Cannes 2023 : The Zone of Interest de Jonathan Glazer, premier candidat sérieux à la Palme d’or

Cinéma

Et si The Zone of Interest, le nouveau film du réalisateur britannique Jonathan Glazer (Under the Skin) était la Palme d'or du Festival de Cannes 2023 ?

La projection du film The Zone of Interest (2023) au Festival de Cannes 2023

Sous les yeux de Natalie Portman, venue sur la Croisette en tant que marraine du Trophée Chopard avant de présenter May December de Todd Haynes en compétition durant le week-end, mais aussi de quelques milliers d’autres personnes ahuries, le Festival de Cannes a accueilli son premier candidat évident à la Palme d’or, The Zone of Interest. Jonathan Glazer, réalisateur britannique de 58 ans, n’avait plus donné de nouvelles depuis le glaçant Under the Skin avec Scarlett Johansson en 2013, aux confins de l’érotique et du fantastique. Sur un sujet très différent, il touche là-aussi aux frontières de l’humain en adaptant le roman de Martin Amis, même si c’est pour s’éloigner de son compatriote en imaginant une forme cinématographique rigoureuse.

 

The Zone of Interest de Jonathan Glazer, premier candidat sérieux à la Palme d'or du Festival de Cannes 2023

 

Le film raconte le quotidien de la famille de Rudolf Höss, commandant historique du camp de concentration de Auschwitz-Birkenau, qui habitait avec femme, enfants et domestiques à quelques mètres des murs d’enceinte de ce lieu de mort. Picnics bucoliques au bord de la rivière, repas de famille, jeux dans la piscine : les Höss ont trouvé dans la campagne polonaise leur lieu de villégiature idéal et leur bonheur. A l’intérieur de la maison, Jonathan Glazer les filme comme s’ils appartenaient à une folle émission de téléréalité, au gré d’un dispositif en caméra fixes, sans opérateur, les acteurs et actrices devant circuler et jouer le scénario. C’est cela que propose avant tout The Zone of Interest, l’invention d’une forme sans oxygène, faite de cadres austères, de rares mouvements millimétrés, où se déploie pour ainsi dire l’essence du mal.
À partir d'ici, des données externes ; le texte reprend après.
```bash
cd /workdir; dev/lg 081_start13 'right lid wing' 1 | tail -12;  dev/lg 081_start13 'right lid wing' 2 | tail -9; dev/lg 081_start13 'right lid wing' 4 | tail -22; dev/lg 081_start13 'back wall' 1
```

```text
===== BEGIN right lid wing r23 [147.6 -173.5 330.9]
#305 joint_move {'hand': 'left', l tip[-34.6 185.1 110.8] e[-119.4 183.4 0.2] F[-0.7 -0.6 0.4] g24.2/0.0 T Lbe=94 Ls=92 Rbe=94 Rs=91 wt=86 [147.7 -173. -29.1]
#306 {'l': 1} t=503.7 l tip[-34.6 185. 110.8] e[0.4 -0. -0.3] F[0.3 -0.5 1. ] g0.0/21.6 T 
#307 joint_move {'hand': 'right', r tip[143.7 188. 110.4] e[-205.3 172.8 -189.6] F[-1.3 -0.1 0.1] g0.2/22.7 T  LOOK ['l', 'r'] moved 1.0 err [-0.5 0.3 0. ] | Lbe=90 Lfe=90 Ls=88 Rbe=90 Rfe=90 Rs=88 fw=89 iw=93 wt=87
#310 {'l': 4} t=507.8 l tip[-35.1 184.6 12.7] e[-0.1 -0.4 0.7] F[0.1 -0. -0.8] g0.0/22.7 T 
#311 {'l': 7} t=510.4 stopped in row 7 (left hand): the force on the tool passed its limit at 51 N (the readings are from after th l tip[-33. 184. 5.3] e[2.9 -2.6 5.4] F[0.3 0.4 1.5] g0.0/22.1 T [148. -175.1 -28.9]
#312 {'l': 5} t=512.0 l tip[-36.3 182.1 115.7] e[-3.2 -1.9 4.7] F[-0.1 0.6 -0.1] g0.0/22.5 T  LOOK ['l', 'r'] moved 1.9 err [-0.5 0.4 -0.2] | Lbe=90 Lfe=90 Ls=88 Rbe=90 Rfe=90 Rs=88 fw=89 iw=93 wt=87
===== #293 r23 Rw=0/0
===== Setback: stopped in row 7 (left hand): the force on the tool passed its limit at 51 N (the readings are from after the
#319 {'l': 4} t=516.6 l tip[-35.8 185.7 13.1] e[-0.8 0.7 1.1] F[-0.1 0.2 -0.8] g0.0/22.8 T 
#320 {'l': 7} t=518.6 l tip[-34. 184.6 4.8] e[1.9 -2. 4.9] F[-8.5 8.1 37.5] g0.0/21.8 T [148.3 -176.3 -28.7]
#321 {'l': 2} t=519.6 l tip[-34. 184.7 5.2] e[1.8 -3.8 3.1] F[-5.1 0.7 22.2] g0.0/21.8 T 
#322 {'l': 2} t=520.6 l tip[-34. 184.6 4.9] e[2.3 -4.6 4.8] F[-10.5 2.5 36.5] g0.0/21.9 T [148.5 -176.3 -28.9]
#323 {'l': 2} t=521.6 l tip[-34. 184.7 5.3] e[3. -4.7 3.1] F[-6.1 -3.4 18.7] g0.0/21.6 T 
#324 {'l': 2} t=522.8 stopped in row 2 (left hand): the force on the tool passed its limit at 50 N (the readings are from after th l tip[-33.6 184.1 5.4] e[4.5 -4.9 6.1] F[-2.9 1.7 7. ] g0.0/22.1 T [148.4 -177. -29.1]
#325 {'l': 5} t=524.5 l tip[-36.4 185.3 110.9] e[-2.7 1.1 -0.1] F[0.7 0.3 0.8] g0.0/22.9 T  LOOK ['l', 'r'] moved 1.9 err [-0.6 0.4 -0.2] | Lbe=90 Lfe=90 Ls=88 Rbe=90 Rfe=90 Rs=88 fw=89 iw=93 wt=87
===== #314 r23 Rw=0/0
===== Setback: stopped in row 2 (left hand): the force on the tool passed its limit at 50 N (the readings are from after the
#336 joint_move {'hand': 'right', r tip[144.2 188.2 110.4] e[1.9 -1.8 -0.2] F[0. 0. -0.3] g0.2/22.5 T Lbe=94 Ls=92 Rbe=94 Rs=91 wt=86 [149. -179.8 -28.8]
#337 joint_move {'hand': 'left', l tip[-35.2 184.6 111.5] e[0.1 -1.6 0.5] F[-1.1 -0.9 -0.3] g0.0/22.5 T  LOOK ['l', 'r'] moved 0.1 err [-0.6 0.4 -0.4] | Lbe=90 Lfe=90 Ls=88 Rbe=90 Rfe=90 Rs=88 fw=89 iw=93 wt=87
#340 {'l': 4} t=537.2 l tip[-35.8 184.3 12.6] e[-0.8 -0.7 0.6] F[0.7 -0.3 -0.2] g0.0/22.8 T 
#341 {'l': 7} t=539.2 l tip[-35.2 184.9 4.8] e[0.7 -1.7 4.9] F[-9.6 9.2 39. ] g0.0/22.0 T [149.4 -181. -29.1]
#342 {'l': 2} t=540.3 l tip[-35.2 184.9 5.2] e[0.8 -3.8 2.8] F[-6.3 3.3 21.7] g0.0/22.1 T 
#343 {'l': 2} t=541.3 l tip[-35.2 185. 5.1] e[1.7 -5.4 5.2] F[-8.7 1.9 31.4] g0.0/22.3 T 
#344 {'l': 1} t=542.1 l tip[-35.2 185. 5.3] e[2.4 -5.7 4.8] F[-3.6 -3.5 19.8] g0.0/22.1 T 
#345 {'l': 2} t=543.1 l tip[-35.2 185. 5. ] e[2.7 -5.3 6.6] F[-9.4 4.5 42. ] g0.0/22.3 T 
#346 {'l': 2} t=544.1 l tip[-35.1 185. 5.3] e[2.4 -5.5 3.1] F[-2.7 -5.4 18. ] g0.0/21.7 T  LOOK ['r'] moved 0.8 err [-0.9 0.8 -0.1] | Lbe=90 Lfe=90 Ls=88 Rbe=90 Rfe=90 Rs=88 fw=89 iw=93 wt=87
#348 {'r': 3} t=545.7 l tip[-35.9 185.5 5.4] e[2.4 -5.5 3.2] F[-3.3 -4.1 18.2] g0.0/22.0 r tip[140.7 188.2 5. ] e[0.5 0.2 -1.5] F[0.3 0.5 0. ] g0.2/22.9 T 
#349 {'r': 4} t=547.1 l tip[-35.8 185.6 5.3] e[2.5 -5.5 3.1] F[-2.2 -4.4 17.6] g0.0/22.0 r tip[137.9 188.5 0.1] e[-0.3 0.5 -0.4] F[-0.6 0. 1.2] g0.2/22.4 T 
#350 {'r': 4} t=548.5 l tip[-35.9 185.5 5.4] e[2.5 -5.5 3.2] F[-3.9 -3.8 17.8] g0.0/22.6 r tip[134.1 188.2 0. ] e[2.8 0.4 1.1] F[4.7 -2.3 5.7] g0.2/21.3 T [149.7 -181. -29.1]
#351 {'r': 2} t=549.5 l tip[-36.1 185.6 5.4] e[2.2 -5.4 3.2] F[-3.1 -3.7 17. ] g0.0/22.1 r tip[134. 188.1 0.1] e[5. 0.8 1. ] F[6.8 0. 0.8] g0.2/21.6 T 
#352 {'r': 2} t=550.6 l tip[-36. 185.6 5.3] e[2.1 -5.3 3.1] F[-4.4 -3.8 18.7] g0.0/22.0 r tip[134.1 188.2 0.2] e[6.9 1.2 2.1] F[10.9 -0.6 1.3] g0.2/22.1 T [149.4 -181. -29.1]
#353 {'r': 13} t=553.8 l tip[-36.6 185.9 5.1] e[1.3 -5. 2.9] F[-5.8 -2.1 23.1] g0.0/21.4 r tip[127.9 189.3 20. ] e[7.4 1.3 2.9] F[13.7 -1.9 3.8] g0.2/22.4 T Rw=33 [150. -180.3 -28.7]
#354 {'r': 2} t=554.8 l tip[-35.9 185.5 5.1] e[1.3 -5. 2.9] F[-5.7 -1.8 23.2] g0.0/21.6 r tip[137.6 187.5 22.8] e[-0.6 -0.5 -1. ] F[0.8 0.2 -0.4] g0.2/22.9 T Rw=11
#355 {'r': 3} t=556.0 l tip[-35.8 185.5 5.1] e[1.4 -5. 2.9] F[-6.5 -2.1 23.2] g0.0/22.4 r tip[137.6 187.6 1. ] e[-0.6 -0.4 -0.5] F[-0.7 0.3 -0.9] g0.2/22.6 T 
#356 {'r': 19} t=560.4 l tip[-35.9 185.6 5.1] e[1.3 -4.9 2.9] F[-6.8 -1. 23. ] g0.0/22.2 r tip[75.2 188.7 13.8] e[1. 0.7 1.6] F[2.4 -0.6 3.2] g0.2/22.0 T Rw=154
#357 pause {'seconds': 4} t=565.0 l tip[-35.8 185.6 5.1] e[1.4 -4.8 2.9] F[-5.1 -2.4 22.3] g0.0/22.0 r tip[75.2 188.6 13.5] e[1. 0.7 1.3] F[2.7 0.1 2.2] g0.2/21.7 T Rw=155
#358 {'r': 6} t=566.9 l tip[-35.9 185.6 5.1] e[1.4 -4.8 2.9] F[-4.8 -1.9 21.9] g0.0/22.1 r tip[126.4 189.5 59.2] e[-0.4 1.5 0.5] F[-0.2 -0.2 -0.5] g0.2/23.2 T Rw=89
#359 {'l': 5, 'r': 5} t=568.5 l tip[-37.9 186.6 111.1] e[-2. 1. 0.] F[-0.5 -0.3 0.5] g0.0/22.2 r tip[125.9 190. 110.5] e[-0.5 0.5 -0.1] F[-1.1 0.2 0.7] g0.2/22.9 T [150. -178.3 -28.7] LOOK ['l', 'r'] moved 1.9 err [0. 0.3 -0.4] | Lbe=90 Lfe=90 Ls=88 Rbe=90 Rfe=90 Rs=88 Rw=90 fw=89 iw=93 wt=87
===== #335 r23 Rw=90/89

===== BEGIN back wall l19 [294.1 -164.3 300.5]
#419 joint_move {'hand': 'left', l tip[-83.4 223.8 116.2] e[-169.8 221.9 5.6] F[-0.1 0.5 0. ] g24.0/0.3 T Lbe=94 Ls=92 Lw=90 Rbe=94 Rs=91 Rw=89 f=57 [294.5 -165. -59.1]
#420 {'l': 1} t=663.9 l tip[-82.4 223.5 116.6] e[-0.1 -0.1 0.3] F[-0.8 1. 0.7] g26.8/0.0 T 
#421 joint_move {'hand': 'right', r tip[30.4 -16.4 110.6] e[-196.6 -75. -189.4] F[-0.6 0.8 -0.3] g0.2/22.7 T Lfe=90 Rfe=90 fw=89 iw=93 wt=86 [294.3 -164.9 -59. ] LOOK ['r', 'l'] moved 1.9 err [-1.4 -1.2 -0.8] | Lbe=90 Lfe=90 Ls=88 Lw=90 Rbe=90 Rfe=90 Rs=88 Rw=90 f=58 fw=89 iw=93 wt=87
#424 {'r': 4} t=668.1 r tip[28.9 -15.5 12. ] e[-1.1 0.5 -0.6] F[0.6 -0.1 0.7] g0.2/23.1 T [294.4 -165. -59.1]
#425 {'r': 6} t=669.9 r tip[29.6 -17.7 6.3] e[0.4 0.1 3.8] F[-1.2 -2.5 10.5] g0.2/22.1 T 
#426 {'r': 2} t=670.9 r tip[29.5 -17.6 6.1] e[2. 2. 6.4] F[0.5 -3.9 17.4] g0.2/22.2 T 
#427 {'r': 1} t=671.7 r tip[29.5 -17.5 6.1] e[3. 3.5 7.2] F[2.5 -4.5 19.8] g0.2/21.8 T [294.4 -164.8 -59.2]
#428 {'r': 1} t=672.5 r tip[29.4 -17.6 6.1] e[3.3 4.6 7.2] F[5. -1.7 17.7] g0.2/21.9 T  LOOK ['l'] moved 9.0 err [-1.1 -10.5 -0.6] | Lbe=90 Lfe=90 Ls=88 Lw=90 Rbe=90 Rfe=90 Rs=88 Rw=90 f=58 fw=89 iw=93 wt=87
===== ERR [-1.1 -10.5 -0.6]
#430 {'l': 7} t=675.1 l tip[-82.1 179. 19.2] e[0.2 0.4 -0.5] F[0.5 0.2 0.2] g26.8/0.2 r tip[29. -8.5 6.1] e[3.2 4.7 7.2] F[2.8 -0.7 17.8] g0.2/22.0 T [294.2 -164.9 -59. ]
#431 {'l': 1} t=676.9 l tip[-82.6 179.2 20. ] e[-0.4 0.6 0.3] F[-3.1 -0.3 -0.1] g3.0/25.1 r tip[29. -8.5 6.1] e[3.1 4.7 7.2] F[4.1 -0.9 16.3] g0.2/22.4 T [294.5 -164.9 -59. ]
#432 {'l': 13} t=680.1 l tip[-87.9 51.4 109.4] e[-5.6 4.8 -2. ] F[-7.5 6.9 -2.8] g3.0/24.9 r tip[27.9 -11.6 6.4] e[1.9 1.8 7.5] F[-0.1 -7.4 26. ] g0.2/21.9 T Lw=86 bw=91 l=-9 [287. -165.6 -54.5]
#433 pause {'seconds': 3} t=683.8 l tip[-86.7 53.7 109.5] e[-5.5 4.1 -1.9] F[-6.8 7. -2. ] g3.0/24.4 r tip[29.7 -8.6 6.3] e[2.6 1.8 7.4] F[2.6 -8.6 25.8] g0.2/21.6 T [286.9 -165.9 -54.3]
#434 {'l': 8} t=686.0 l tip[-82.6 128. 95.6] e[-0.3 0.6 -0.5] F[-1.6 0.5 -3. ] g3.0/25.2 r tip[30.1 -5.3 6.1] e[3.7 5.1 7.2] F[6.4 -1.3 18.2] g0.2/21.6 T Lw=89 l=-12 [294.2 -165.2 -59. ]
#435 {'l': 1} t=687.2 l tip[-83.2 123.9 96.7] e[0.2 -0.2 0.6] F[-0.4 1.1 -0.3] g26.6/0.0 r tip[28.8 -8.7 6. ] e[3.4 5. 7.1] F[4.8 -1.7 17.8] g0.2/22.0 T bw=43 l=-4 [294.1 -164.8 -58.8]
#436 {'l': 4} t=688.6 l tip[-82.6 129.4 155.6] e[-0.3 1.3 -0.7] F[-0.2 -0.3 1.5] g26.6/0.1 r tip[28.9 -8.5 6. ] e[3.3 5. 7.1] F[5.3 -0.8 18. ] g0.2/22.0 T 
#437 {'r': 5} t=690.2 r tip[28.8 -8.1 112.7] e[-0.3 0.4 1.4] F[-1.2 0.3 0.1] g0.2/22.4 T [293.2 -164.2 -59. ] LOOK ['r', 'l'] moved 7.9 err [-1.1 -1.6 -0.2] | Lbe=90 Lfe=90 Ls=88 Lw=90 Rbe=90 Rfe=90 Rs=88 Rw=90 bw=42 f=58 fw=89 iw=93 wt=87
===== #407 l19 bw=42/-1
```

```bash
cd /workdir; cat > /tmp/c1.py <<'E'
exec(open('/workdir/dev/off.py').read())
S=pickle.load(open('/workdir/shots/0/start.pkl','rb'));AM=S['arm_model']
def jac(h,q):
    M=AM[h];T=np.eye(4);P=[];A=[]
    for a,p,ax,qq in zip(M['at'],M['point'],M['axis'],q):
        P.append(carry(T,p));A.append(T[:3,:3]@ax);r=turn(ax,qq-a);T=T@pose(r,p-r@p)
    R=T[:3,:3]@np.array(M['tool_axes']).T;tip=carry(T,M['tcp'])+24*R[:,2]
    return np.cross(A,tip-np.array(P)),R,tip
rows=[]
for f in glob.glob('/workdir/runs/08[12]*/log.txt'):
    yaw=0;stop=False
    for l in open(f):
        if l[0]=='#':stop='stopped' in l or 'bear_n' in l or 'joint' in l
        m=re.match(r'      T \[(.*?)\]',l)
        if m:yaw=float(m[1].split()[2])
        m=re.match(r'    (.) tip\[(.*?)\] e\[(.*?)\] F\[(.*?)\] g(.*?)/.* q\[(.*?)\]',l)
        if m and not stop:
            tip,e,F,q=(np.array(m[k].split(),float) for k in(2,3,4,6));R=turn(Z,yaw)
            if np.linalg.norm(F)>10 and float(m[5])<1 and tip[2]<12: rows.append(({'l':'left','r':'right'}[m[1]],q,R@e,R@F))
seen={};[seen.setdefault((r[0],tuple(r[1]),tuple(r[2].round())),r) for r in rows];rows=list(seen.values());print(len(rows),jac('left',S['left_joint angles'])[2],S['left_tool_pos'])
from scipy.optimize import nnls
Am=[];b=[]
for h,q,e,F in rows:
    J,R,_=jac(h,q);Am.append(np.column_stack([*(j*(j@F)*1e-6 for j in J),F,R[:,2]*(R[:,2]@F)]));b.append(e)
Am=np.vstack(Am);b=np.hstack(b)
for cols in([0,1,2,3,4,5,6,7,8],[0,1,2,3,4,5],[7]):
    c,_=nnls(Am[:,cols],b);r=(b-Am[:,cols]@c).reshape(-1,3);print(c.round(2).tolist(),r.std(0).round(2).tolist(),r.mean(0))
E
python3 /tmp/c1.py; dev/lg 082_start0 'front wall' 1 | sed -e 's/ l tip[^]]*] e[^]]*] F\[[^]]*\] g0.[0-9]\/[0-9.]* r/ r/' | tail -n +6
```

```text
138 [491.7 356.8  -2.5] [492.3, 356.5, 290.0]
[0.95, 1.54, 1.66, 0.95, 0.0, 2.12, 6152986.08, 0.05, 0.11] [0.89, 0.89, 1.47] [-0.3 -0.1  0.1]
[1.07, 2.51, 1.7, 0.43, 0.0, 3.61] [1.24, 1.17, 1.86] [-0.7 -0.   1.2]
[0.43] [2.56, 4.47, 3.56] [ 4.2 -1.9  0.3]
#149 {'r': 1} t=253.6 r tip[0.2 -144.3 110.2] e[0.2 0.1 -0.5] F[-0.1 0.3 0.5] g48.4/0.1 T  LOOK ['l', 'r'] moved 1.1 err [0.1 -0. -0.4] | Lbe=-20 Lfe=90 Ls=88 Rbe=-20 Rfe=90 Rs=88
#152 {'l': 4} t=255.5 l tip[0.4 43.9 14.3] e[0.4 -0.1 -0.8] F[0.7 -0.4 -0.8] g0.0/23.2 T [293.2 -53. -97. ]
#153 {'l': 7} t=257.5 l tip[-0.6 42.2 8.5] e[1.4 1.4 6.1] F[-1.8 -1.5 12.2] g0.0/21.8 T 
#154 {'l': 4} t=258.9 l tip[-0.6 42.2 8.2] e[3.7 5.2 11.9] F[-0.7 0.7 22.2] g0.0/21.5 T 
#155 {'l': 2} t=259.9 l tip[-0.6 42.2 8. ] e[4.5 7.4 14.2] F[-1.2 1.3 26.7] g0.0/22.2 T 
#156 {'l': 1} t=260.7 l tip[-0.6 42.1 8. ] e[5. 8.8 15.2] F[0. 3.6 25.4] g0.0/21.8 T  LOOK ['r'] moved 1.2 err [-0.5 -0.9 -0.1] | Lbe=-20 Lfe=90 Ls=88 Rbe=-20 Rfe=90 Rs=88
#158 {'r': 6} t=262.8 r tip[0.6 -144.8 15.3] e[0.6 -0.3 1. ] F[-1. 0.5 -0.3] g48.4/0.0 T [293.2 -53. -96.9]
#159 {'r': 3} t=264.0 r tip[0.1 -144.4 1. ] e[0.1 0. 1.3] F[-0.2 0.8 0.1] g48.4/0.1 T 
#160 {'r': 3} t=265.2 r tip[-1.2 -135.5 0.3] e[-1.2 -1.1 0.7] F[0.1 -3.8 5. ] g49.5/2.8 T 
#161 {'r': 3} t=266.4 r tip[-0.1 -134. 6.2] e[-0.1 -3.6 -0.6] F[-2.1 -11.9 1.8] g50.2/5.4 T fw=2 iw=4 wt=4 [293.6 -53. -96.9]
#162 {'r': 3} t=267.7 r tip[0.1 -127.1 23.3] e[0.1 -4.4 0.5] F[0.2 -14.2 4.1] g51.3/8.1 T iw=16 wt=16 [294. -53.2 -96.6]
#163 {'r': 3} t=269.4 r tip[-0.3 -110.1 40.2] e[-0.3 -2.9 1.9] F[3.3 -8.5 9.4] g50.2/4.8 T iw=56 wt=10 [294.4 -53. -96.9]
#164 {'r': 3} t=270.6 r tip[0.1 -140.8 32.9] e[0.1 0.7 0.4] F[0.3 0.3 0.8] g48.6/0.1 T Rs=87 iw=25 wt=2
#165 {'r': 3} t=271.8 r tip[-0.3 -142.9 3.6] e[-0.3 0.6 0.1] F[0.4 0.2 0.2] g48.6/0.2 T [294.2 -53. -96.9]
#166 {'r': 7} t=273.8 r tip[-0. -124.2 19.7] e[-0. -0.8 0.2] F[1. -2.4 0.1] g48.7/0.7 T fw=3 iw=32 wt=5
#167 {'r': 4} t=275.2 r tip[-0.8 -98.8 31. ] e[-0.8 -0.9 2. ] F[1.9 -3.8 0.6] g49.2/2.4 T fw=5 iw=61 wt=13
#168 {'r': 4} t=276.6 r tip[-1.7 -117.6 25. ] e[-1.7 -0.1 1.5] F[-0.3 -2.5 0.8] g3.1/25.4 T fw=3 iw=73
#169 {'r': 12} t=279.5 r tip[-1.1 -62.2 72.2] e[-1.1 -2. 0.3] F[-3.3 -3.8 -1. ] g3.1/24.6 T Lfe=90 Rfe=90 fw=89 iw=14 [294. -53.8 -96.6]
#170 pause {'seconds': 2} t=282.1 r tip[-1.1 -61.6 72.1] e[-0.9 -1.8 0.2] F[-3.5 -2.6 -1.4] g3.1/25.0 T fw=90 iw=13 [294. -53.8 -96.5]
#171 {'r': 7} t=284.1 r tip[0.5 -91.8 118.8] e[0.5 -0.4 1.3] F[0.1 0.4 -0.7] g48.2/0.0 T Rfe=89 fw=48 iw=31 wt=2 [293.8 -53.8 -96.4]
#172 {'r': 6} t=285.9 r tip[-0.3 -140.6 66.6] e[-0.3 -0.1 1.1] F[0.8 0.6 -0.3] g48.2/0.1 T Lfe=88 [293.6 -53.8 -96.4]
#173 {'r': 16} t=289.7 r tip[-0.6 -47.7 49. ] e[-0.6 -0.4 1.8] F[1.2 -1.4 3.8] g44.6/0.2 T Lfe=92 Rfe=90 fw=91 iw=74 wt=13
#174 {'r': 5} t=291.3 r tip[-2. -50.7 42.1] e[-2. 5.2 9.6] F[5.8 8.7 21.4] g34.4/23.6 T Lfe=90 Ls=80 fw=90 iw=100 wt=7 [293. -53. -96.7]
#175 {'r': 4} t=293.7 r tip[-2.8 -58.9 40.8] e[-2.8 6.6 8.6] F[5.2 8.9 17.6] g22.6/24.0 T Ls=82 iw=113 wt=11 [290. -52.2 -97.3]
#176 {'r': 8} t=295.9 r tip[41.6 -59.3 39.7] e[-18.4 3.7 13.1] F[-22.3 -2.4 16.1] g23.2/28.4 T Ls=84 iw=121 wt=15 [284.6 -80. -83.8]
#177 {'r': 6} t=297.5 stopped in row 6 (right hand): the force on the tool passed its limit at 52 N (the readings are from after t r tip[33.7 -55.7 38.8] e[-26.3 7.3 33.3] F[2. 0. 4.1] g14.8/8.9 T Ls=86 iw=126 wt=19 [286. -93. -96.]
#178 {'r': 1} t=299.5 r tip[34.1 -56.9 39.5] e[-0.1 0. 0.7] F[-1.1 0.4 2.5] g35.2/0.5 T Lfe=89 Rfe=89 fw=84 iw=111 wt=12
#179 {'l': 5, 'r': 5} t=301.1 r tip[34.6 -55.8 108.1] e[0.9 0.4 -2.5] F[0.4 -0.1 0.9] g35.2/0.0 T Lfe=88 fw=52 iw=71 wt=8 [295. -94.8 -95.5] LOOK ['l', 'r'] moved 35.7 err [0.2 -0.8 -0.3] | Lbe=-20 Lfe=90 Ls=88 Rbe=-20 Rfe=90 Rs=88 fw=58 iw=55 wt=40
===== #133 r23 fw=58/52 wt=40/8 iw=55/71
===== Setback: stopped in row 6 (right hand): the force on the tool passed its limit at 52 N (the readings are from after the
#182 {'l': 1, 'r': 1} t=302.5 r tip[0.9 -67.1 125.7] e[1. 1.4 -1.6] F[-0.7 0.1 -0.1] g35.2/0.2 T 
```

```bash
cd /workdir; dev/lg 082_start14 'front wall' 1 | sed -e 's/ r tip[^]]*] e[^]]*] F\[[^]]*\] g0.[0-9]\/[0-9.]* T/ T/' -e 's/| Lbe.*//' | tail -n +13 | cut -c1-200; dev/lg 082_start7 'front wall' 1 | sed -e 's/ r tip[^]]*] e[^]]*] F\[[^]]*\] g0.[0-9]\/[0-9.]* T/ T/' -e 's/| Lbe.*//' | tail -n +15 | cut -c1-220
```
The Zone of Interest (2023) de Jonathan Glazer © Bac Films The Zone of Interest (2023) de Jonathan Glazer © Bac Films
The Zone of Interest (2023) de Jonathan Glazer © Bac Films

The Zone of Interest filme la vie quotidienne de Rudolf Höss, commandant d’Auschwitz-Birkenau

 

Car Rudolf Höss fut un tueur de masse efficace, que l’on voit discuter avec des prestataires d’un nouveau système de fours crématoires capable de fonctionner en continu. Au début du film, il fête son anniversaire. Plus tard, ses employés de jardin utilisent des cendres de déportés pour servir d’engrais. Les fleurs sont belles, les enfants s’amusent, mais il faut faire attention aux restes humains dans le cours d’eau. La mère de famille s’ennuie mais tient plus que tout au monde à ce petit coin de paradis. Elle essaie un manteau de fourrure récupéré dans le camp, qu’il faudra repriser. La bourgeoisie atteint ses propres limites, faites d’impunité et d’aveuglement volontaire. Ce ballet macabre se déploie sous la musique planante/terrifiante de Mica Levi, qui accompagne des saillies parfois étranges : tout à coup, filmée par une caméra thermique, une jeune fille dépose des fruits sur un chemin emprunté par les Juifs affamés ; un peu plus tard, nous lisons dans les sous-titres le poème bouleversant d’un déporté, retrouvé sur un parchemin.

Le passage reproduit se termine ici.